The present analysis disclosed a rotational movement pattern of the six anterior teeth induced by the retainer, while the center of rotation was located at the central incisors. For reasons not currently fully understood, the retention protocol described here seems to result in forces capable of rotating the entire block of teeth interconnected by the retainer, with one end of the block drifting in a lingual and the other end in a vestibular direction (see Fig. 1). Possible explanation for this phenomenon could be a posttreatment transverse relapse, with a resulting force of jaw-narrowing being vented in the anterior mandible and causing rotation of the entire (rigidly interconnected) retainer block.

Authors of a similar investigation have suggested that age-related anterior development of the mandible may be responsible to induce anterior crowding and uprighting the frontal lower incisors with increasing patients age [4]. According to this theory, an active force would emerge in the dental arch which might be able to deform the lower jaw including the retainer segment. Another potential cause that has been discussed would be an iatrogenic activation of the retainer during bonding, resulting in an active permanent wire that might induce movement of the teeth within the retainer segment [27].

Our results allowed to identify the amounts of intercanine expansion and overjet reduction as potential risk factors for posttreatment changes during permanent retention. Documented findings and considerations suggest that, in some cases, a removable appliance should be used in addition to the fixed retainer to ensure proper stabilization of the treatment outcome. It is reasonable to assume from the available findings, at least while scientific data to prove the contrary are not available, that the same factors on record as modifying the stability of orthodontic treatment outcomes will remain relevant even after a fixed lingual retainer has been inserted. Therefore, repeatedly documented risk factors like mandibular anterior protrusion, mandibular intercanine expansion, or pronounced space requirements should not be ignored even in patients with permanent fixed lingual retainers [3, 5, 18].

Given the similarity of the tooth movements reported here to a rotational pattern, the retainer material itself might also be a causative factor. Rotation of the entire block of teeth interconnected by the retainer might be favored by de-twisting of the retainer wire. At this point, we cannot conclusively conclude whether, and to what extent, such de-twisting might occur in the intraoral environment and whether the resultant forces/moments would be capable of generating such movements. The question of whether the retainer material poses a risk will require future biomechanical and clinical investigations.
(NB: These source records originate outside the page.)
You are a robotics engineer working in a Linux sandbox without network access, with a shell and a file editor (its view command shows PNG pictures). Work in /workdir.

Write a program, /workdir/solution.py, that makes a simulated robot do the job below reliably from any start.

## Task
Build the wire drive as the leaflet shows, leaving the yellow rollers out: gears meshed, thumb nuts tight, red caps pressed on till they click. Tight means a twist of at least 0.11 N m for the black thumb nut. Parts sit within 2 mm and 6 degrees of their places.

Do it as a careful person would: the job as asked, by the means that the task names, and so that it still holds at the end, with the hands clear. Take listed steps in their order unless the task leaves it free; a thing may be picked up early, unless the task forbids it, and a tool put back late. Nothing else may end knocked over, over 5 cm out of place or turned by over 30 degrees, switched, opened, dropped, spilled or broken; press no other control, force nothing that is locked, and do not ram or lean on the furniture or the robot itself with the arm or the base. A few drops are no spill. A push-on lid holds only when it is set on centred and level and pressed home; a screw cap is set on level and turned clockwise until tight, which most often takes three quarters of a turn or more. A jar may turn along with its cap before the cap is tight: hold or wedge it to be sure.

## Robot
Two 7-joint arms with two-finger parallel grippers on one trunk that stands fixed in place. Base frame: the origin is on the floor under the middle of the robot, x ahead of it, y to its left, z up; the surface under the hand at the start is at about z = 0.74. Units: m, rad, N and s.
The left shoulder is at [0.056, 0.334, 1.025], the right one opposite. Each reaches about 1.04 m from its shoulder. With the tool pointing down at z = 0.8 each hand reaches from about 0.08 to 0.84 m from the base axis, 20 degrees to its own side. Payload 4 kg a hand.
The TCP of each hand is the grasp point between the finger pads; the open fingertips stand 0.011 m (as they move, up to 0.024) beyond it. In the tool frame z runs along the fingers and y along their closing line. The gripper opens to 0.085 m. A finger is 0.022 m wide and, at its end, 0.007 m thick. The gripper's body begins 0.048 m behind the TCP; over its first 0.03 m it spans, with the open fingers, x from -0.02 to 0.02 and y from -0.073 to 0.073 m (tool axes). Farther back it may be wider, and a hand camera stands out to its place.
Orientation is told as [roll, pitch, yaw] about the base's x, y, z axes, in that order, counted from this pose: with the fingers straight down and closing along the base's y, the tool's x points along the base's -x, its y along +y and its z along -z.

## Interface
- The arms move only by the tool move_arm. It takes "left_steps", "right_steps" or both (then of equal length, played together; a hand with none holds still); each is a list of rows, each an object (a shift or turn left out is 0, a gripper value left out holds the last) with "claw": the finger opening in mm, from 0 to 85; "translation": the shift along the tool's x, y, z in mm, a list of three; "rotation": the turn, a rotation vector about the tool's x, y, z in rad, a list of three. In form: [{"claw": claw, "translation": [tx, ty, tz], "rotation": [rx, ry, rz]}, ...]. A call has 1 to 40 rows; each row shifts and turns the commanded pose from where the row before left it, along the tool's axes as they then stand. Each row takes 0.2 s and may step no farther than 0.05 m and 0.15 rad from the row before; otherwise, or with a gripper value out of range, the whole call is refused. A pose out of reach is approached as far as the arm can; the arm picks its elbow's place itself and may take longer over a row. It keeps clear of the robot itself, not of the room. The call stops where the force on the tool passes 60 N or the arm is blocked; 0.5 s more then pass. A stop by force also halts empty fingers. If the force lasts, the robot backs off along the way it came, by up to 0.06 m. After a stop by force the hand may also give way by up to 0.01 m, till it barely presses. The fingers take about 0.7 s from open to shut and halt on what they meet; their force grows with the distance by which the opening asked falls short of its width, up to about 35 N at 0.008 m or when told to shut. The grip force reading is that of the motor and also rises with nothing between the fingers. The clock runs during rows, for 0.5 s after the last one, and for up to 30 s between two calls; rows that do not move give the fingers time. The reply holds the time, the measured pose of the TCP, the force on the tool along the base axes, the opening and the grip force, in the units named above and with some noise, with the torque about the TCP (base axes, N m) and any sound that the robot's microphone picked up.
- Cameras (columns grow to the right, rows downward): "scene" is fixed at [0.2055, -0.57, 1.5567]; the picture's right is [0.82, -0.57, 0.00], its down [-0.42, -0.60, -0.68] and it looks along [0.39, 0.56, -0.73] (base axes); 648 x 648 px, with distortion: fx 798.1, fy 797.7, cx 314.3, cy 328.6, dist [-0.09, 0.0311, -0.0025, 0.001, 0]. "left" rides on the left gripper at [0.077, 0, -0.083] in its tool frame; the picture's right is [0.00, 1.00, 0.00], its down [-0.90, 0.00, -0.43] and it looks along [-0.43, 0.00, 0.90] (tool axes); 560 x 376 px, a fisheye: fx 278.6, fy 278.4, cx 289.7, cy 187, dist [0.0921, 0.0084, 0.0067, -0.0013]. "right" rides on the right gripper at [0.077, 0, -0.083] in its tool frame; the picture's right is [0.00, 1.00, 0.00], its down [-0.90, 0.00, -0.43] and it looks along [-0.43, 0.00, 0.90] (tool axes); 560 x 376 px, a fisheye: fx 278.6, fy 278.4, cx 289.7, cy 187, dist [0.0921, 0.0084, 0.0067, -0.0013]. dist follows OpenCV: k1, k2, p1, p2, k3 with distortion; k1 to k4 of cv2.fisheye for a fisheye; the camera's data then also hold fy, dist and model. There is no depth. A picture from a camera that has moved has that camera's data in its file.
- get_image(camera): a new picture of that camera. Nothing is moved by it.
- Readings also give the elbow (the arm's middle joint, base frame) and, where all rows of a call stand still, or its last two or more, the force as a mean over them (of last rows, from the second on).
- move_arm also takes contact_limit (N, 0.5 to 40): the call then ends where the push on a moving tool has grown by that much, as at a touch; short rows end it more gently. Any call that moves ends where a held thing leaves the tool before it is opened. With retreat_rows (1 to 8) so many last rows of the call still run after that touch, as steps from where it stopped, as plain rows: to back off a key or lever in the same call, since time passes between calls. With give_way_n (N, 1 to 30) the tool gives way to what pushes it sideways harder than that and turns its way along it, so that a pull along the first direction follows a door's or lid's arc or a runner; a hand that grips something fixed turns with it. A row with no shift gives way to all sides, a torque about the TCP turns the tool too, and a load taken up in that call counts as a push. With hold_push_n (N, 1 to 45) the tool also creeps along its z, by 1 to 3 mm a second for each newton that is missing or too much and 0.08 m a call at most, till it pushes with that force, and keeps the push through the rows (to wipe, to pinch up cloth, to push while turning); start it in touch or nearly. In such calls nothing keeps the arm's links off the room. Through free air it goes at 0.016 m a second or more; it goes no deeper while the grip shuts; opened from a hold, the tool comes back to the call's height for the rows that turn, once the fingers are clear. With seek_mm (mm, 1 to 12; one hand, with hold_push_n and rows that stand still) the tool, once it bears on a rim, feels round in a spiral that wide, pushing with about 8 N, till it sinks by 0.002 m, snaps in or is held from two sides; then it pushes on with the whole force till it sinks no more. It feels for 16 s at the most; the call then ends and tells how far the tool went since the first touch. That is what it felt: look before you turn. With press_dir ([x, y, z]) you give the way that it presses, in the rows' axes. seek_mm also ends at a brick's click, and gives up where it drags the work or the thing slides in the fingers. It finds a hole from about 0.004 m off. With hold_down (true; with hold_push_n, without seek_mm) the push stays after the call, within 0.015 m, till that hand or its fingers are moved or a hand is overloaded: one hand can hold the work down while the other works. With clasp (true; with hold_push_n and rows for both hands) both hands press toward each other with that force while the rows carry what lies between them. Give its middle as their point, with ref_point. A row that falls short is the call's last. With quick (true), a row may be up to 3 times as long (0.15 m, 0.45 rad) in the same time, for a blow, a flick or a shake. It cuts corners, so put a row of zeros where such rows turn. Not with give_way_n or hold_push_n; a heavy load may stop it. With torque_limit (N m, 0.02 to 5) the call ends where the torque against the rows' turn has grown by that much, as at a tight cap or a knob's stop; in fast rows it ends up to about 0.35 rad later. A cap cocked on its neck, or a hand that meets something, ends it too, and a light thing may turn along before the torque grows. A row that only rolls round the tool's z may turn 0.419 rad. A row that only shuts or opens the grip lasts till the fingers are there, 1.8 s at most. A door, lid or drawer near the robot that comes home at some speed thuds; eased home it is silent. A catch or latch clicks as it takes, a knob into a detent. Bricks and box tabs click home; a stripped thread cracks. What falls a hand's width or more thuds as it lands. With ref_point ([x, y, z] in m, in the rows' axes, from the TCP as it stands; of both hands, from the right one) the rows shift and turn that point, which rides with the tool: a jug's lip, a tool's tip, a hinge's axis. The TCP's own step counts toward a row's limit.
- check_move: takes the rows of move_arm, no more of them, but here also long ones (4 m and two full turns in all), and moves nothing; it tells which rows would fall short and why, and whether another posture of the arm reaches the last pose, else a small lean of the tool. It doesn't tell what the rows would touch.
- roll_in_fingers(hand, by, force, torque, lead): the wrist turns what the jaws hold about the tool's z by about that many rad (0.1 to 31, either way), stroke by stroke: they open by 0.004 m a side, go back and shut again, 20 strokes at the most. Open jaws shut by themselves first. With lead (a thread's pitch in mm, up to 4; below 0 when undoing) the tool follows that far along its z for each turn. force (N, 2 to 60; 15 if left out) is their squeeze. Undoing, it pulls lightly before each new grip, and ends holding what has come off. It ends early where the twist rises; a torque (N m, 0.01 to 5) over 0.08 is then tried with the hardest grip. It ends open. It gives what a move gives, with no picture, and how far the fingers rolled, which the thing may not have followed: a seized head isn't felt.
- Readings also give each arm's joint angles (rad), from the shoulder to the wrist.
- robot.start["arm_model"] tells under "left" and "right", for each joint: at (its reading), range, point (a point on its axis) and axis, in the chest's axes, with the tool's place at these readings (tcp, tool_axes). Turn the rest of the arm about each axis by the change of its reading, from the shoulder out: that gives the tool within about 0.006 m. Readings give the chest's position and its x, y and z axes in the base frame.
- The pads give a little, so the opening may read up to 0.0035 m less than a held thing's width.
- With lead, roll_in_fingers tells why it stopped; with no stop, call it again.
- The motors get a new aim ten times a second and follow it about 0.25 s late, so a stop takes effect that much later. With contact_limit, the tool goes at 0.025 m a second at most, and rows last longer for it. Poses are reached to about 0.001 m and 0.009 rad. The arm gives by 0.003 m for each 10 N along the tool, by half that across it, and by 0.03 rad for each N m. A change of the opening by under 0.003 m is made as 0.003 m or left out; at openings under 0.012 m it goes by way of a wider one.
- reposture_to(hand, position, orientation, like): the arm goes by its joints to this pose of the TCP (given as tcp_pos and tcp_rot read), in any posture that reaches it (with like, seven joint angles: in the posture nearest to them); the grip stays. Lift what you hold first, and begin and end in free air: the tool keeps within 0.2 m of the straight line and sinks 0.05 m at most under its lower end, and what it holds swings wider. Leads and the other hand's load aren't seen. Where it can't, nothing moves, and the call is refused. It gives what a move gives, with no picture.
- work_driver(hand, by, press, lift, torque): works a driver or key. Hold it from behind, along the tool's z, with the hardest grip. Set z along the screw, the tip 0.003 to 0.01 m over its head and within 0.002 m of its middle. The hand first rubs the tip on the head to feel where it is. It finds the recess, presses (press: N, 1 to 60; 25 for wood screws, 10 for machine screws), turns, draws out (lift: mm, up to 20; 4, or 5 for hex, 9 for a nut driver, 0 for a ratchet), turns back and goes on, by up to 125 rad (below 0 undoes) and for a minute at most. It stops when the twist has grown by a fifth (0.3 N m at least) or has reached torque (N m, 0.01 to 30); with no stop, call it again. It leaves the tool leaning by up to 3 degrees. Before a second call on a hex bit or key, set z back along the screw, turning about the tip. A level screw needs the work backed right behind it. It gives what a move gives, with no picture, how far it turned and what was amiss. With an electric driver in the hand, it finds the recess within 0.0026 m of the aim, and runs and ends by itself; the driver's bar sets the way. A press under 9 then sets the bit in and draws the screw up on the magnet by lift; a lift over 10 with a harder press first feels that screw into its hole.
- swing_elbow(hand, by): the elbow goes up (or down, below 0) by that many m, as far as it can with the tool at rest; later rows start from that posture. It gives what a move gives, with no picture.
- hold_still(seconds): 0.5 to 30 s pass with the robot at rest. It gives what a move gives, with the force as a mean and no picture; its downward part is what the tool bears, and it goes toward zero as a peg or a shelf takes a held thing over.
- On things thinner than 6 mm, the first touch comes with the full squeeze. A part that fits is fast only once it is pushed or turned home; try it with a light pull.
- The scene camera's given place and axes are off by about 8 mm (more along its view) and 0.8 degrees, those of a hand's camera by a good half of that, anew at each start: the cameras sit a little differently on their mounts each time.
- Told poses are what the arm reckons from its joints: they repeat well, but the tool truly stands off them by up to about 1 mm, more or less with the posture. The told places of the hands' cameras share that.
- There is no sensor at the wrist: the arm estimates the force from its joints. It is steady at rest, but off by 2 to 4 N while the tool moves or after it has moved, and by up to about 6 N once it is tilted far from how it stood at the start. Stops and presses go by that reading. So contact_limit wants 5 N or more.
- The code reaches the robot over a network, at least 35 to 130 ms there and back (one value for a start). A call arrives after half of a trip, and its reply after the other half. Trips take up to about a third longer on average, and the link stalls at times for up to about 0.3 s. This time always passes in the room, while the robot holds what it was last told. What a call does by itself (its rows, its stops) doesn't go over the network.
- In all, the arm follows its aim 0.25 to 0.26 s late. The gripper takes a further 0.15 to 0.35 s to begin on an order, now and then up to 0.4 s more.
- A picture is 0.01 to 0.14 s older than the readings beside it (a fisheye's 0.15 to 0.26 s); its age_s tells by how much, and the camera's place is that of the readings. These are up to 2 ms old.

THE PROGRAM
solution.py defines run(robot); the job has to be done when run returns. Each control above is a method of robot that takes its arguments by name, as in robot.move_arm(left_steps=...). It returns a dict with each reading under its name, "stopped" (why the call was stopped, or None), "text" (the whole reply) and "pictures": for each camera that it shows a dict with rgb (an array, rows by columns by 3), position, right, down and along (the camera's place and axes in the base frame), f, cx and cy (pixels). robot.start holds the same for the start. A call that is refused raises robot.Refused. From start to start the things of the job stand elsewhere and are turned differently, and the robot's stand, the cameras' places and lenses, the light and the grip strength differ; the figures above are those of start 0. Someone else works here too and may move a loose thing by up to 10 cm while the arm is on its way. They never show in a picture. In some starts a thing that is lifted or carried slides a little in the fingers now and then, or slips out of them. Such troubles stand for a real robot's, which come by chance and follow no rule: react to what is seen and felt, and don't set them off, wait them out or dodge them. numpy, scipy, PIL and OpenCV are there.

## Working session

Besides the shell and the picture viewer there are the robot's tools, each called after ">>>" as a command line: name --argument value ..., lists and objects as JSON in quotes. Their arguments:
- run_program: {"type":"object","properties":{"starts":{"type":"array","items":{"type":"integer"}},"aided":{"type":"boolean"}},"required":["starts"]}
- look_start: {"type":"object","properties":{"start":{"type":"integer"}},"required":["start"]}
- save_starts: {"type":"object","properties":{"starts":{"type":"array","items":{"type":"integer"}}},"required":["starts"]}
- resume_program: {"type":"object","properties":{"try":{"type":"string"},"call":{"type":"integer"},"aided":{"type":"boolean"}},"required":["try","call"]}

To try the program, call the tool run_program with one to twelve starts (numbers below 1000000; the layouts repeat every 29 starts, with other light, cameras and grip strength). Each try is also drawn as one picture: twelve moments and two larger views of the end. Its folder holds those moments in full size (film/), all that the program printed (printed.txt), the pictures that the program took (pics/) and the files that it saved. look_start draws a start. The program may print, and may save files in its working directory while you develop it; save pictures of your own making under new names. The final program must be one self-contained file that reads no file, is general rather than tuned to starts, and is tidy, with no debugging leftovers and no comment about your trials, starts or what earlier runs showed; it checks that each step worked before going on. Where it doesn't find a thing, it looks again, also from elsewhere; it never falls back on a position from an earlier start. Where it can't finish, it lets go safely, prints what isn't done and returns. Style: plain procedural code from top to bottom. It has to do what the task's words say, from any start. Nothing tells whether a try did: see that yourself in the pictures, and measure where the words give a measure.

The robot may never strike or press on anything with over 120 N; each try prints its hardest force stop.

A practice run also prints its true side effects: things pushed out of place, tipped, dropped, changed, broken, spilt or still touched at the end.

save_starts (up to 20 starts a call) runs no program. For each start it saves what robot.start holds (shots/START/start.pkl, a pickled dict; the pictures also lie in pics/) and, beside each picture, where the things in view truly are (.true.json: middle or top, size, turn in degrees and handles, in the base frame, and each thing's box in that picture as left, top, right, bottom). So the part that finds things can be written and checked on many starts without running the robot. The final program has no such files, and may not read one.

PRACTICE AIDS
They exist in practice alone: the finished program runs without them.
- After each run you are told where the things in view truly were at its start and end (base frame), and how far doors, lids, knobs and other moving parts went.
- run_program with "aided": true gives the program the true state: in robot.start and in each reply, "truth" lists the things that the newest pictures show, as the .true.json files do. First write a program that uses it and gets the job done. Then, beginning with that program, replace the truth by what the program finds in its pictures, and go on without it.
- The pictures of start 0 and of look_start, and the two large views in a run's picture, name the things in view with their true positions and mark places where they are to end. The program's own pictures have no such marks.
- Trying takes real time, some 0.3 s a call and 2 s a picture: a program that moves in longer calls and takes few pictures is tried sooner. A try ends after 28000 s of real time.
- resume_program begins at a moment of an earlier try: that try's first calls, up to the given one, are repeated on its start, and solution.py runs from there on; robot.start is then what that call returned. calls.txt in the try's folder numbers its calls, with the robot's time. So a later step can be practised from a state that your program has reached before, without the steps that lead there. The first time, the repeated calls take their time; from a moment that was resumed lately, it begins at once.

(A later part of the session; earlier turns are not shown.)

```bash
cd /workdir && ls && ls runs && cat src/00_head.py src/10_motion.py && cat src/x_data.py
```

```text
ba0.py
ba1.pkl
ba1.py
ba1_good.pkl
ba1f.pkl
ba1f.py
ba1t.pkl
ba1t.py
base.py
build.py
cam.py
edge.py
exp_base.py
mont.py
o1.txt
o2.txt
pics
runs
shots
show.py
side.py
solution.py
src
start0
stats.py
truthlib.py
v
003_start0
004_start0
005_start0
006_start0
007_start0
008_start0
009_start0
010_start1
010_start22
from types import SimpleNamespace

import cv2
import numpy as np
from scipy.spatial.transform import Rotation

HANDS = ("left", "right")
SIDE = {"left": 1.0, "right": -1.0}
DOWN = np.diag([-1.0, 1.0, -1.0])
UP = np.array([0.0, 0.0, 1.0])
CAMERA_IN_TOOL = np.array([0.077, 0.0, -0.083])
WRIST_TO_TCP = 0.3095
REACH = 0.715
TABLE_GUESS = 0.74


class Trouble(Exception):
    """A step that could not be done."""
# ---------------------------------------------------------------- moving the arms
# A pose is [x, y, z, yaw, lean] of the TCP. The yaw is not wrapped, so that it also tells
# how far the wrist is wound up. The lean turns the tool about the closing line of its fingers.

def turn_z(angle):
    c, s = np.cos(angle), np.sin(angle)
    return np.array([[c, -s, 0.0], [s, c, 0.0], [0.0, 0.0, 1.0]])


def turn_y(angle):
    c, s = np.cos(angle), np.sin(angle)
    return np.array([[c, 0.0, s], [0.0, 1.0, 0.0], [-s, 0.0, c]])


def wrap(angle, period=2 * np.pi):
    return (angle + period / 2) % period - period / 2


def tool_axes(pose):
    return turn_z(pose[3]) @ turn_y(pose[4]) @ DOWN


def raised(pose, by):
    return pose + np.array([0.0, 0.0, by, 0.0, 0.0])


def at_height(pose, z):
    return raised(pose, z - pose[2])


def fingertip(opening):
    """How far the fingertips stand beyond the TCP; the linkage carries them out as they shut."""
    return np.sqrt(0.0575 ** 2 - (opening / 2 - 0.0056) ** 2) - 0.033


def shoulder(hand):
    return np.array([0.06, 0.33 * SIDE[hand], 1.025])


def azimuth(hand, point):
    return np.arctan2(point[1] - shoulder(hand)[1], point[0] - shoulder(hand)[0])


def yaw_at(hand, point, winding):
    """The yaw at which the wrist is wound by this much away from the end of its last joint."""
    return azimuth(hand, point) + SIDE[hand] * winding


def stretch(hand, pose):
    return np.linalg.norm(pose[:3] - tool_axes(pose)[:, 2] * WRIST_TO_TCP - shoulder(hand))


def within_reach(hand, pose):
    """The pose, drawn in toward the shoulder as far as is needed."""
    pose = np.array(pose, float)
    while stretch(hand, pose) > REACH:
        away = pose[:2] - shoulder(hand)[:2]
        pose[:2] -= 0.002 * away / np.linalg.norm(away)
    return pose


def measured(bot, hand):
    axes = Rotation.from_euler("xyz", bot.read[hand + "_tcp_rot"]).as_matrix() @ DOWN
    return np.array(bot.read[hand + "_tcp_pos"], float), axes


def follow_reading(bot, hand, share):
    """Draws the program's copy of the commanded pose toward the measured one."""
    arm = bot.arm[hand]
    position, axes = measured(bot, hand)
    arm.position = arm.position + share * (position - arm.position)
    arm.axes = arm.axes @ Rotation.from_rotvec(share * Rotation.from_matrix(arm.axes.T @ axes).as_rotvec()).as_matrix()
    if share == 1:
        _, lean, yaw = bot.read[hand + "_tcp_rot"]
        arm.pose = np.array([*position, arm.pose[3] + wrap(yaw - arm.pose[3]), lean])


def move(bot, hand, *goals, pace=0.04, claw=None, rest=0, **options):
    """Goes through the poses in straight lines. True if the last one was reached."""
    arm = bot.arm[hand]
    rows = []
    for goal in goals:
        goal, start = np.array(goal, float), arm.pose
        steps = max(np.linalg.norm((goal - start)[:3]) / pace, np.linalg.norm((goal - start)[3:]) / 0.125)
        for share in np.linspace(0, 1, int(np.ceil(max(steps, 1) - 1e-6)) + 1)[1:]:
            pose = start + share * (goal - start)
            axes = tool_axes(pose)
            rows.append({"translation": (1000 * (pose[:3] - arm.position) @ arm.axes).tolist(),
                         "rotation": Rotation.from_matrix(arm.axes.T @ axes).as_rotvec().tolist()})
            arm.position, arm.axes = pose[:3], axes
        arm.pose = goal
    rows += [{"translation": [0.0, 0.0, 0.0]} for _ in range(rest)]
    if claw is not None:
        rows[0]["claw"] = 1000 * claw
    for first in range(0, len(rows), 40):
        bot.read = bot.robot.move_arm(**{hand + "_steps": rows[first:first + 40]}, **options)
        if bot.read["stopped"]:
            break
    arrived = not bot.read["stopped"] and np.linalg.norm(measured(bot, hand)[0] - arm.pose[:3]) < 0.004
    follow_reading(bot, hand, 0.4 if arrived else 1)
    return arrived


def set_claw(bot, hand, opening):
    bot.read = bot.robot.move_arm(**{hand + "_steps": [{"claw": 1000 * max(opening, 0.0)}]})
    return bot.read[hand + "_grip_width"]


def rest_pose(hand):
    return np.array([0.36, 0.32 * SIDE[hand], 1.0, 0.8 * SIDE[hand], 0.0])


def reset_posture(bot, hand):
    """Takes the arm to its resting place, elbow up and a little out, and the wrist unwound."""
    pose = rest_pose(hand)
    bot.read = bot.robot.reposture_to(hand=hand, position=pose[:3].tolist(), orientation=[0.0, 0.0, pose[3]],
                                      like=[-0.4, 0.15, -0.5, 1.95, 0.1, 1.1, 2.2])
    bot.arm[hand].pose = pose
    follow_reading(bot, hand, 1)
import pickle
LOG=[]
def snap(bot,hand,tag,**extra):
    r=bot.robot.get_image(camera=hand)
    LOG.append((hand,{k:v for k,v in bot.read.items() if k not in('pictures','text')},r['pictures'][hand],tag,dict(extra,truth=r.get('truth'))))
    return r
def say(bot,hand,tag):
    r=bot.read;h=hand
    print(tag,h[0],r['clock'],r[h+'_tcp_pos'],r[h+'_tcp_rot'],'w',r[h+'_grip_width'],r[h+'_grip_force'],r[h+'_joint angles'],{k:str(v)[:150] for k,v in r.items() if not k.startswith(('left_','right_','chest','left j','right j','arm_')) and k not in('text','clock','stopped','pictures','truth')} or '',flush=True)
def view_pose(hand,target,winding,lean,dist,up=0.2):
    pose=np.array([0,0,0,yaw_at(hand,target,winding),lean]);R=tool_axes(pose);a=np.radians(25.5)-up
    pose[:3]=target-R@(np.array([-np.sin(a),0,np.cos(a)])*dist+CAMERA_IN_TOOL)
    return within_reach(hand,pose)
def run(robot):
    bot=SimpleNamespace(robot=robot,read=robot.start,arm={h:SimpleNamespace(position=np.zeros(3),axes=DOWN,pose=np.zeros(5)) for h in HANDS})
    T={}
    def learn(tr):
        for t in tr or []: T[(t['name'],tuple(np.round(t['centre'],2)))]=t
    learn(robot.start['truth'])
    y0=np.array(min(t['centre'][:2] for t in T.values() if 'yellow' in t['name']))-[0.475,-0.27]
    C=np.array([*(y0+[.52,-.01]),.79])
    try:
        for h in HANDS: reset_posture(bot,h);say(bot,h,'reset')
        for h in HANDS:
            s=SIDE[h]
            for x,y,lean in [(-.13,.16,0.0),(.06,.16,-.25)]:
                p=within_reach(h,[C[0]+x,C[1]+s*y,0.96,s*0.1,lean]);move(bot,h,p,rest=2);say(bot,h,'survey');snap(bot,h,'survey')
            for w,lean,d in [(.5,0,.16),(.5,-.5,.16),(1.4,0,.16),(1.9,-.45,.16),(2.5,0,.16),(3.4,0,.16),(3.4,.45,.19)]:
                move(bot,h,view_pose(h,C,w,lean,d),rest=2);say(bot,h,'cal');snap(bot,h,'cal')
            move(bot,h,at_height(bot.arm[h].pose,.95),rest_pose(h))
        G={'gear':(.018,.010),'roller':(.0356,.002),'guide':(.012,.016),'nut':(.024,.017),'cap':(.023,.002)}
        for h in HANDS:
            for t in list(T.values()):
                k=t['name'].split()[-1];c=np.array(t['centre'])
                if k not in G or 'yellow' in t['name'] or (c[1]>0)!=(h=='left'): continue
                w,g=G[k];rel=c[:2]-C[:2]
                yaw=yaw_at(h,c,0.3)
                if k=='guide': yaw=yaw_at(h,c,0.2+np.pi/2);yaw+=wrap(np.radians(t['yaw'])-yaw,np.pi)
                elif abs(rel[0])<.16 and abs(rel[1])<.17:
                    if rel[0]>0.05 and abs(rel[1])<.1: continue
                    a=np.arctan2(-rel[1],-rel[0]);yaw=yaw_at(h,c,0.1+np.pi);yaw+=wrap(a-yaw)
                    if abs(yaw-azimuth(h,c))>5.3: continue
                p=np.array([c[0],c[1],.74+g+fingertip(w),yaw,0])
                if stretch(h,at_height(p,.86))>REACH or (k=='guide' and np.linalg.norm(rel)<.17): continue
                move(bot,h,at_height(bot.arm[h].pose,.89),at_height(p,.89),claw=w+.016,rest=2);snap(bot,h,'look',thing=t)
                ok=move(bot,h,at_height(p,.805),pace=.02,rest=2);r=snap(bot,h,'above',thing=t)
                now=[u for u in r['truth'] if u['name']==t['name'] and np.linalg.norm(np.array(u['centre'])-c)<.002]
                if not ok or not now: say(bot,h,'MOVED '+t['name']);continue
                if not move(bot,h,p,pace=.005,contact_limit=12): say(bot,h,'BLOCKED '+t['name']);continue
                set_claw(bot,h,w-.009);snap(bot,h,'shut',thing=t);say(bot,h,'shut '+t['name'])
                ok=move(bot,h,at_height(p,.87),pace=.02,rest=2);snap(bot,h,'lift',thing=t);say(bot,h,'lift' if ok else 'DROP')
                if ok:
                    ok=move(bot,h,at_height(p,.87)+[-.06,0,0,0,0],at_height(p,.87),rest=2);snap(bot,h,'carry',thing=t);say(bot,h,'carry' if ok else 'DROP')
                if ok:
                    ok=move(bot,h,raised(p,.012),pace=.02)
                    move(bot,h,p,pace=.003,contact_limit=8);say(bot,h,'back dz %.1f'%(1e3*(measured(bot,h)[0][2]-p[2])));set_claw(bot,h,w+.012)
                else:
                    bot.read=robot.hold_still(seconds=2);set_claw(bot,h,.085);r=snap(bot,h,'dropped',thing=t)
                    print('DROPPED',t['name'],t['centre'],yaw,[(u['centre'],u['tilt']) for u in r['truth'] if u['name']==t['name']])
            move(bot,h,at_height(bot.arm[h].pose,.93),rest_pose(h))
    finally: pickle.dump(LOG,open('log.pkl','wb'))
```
Despite the present data about the incidence of posttreatment tooth movement among lingual retainers, bonded retainers may still be considered as an effective and safe method to stabilize outcomes of orthodontic treatment. The fact that, in some cases, retainers can induce tooth movement in their own turn should be noticed. How this happens exactly remains to be scientifically elucidated in future studies. Based on the results of the present study, we recommend a removable retention appliance in addition to a lingual retainer in cases exhibiting transverse expansion of the mandible and pronounced overjet correction during orthodontic treatment.